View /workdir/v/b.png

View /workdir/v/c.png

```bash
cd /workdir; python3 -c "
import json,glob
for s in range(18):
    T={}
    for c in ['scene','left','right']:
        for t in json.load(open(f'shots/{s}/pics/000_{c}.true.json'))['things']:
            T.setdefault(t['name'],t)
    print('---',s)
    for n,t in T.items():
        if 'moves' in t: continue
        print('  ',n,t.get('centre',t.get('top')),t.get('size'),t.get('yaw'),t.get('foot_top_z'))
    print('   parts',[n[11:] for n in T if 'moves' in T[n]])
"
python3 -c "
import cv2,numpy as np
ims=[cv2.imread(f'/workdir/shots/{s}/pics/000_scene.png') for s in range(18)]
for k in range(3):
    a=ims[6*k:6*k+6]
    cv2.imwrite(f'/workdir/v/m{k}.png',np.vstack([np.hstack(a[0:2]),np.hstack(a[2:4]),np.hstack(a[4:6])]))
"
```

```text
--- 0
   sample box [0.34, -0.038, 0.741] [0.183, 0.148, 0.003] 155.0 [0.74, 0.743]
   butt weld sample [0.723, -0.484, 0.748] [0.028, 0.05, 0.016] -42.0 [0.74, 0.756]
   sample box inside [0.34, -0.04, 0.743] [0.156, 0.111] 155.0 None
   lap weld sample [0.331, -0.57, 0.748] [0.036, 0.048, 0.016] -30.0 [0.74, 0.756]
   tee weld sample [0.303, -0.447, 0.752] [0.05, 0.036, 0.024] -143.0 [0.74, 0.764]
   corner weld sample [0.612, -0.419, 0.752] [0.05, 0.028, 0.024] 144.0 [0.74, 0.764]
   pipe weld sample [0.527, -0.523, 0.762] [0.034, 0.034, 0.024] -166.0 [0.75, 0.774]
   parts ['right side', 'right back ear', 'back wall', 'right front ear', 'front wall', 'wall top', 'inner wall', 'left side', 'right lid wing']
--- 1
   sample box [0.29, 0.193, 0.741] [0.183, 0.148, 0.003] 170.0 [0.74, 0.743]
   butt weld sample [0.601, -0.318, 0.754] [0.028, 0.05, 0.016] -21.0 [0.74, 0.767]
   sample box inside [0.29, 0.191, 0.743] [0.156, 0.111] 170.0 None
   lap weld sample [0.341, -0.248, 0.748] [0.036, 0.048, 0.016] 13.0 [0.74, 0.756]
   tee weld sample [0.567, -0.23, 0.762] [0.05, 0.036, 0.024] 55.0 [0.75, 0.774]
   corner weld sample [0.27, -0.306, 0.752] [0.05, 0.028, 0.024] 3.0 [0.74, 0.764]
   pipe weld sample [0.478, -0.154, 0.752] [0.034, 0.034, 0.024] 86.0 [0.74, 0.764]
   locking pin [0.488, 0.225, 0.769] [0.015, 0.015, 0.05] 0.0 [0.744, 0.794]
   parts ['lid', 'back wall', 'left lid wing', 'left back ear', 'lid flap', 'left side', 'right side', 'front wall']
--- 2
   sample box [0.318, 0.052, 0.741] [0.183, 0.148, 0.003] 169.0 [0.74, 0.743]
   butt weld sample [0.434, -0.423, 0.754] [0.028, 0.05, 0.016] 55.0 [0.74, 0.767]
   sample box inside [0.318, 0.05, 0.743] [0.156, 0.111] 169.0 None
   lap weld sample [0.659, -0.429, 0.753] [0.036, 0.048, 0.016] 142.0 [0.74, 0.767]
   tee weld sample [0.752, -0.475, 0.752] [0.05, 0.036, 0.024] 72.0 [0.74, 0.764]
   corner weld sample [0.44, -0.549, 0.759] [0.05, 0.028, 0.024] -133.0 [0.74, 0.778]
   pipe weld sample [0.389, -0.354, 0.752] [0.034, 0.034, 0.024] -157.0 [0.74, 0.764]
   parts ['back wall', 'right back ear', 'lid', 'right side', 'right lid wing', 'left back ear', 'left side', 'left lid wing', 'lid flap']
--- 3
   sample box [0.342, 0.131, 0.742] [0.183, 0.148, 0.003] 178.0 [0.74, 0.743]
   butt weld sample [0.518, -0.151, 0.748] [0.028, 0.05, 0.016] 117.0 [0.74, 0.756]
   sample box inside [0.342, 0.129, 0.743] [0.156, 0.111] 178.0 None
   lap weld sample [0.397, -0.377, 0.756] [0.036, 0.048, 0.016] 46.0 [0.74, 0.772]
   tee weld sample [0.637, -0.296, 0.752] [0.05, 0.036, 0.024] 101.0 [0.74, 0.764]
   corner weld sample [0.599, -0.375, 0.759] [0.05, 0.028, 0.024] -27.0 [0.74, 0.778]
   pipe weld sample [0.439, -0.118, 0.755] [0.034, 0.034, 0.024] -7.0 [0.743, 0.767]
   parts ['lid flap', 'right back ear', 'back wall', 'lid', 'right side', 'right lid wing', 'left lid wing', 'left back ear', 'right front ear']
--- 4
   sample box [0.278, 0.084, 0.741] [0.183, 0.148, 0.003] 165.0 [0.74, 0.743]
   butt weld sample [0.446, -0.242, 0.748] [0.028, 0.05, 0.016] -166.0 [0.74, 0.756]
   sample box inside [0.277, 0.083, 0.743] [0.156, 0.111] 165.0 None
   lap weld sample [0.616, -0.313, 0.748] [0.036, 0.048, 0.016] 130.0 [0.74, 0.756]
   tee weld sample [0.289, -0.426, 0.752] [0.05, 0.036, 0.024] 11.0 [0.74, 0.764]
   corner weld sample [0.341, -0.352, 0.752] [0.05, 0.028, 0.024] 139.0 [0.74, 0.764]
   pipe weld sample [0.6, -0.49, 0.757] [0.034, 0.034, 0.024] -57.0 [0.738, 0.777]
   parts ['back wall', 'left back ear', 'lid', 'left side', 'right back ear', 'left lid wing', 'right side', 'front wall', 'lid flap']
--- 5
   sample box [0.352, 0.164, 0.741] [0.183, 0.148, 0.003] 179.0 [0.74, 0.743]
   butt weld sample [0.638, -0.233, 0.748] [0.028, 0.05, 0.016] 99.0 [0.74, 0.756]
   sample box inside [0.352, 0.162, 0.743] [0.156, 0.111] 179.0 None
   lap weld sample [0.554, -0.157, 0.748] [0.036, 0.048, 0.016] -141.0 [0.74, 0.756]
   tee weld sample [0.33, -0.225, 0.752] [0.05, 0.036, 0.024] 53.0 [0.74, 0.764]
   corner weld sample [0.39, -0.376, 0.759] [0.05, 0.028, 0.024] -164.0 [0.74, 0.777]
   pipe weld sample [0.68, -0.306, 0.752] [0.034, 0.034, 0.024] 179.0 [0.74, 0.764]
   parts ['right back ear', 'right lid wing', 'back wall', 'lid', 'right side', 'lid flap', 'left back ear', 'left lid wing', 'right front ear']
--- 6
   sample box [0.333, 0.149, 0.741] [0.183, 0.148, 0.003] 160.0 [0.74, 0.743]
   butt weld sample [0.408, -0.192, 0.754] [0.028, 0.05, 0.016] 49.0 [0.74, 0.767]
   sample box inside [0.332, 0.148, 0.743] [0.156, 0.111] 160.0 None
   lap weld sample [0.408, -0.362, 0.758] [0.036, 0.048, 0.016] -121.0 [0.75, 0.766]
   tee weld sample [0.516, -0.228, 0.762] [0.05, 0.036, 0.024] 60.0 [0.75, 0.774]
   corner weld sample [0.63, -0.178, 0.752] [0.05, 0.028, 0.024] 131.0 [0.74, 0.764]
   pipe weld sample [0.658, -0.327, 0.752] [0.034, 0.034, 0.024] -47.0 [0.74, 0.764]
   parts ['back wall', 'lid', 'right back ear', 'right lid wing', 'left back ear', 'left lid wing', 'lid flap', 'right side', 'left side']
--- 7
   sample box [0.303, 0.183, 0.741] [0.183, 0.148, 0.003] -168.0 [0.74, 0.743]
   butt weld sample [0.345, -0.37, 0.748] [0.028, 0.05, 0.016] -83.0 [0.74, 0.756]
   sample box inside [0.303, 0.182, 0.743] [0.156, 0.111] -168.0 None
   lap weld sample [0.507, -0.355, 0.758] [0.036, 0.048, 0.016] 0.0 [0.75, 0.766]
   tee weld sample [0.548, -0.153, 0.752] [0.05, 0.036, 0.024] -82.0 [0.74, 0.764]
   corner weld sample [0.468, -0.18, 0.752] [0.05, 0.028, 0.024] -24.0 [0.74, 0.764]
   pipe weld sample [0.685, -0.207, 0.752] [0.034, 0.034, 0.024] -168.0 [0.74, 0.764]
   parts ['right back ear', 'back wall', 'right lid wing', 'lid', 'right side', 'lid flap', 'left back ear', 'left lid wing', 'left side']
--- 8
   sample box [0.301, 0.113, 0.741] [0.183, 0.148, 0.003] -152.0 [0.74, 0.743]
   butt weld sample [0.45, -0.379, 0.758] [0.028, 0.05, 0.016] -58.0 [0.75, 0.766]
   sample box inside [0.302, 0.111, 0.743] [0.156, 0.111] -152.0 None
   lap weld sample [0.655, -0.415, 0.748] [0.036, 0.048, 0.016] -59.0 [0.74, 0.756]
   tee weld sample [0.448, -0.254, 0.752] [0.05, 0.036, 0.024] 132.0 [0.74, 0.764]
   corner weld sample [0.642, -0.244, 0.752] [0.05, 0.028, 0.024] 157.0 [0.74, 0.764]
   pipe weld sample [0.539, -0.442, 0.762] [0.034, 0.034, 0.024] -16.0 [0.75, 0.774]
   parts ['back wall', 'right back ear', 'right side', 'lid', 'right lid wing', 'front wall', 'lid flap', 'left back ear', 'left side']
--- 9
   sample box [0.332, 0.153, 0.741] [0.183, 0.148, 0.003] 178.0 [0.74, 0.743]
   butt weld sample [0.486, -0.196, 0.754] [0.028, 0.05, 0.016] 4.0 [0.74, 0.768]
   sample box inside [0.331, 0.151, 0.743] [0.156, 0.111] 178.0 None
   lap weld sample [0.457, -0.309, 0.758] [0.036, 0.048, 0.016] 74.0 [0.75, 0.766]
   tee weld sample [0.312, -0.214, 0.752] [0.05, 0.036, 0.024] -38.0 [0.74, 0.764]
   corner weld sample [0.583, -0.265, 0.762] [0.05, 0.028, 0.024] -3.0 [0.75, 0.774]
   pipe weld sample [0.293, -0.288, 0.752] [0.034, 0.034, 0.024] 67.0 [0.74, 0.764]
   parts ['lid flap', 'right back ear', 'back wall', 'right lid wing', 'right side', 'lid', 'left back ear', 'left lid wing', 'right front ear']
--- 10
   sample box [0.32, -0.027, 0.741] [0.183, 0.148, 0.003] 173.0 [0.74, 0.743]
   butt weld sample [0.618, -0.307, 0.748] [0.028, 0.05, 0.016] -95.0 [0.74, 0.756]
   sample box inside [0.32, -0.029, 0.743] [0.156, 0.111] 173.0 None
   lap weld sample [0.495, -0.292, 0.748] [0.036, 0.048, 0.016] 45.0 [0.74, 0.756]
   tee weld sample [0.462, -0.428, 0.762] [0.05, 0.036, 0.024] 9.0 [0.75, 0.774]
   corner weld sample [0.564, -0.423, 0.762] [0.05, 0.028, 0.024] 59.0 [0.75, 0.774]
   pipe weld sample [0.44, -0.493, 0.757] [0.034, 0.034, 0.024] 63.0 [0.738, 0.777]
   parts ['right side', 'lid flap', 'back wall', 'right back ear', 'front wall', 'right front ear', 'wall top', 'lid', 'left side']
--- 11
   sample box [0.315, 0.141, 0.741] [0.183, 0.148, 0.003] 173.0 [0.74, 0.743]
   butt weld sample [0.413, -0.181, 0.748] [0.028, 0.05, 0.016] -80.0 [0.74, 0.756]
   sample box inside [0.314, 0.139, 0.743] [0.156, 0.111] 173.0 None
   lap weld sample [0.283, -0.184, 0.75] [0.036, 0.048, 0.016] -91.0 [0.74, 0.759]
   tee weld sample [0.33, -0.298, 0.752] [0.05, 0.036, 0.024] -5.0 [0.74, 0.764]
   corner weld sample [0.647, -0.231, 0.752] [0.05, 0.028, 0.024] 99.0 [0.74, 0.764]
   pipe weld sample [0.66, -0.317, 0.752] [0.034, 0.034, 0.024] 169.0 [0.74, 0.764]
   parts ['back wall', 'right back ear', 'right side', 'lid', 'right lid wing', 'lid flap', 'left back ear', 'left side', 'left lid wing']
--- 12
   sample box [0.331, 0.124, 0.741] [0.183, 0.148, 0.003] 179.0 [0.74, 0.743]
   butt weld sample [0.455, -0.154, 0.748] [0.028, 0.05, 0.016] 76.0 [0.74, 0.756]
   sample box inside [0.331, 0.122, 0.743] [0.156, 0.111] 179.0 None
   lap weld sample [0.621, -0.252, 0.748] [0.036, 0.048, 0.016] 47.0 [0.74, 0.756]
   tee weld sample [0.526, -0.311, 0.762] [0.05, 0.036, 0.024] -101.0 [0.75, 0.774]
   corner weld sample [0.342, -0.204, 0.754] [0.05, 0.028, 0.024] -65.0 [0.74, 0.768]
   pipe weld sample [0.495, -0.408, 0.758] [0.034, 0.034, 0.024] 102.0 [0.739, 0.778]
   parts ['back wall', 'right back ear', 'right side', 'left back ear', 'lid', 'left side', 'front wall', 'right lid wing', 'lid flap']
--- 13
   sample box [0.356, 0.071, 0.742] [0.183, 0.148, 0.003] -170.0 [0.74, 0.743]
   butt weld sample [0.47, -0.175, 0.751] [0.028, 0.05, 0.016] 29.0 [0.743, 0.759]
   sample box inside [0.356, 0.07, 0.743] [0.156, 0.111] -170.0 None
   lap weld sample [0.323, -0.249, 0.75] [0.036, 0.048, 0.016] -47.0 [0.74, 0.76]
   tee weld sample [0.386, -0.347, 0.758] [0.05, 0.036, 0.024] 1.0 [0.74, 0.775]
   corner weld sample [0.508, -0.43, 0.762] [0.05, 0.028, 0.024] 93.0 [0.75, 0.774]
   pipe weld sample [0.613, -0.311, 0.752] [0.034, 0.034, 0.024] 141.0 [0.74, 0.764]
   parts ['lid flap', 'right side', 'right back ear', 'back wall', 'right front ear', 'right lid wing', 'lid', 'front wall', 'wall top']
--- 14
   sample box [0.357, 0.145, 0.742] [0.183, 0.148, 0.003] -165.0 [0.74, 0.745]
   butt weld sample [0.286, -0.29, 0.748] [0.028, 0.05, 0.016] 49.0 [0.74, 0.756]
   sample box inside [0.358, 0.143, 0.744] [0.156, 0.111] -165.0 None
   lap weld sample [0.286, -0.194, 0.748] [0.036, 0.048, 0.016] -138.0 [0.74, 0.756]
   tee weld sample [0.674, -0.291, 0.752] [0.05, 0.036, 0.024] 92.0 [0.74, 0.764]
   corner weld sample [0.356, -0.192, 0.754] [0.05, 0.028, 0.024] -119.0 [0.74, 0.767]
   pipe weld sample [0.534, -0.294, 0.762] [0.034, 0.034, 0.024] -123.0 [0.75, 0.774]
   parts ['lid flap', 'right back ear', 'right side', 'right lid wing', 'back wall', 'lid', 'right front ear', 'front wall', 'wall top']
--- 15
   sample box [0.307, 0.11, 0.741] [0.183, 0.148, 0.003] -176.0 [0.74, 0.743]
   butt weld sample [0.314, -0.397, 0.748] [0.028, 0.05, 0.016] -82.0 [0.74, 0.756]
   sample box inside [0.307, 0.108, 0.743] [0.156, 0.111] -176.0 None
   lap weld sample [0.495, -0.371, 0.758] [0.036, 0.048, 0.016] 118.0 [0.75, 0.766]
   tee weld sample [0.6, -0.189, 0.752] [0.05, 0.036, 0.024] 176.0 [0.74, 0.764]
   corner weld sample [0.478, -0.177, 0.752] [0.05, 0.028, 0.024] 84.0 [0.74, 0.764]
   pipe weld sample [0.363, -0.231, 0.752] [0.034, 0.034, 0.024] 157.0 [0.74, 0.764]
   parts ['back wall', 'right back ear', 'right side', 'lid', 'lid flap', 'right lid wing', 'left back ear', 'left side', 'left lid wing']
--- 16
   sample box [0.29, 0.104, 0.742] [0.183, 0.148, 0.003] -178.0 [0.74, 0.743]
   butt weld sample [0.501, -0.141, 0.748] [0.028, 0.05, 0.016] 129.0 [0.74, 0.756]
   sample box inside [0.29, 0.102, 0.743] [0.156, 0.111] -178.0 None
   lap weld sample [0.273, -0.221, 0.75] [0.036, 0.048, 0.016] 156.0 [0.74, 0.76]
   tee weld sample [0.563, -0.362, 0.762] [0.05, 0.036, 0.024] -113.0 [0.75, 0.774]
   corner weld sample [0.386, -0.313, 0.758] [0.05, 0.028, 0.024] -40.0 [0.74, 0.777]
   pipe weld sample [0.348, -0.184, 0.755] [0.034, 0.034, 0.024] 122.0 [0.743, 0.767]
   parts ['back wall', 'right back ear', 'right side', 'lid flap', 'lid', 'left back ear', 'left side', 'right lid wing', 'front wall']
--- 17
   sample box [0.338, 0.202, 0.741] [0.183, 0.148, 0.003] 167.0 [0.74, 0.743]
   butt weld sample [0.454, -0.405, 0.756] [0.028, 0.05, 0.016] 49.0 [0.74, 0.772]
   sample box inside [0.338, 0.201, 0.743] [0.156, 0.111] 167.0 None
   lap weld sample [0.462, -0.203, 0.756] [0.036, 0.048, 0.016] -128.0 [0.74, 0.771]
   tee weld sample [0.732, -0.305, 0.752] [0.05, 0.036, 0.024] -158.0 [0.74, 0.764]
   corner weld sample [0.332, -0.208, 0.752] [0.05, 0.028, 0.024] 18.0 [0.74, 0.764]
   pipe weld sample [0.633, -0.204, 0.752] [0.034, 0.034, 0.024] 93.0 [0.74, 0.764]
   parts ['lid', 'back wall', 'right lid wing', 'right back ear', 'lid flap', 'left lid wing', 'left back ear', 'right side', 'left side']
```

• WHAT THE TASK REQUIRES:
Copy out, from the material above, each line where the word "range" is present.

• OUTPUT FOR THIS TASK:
for s in range(18):
ims=[cv2.imread(f'/workdir/shots/{s}/pics/000_scene.png') for s in range(18)]
for k in range(3):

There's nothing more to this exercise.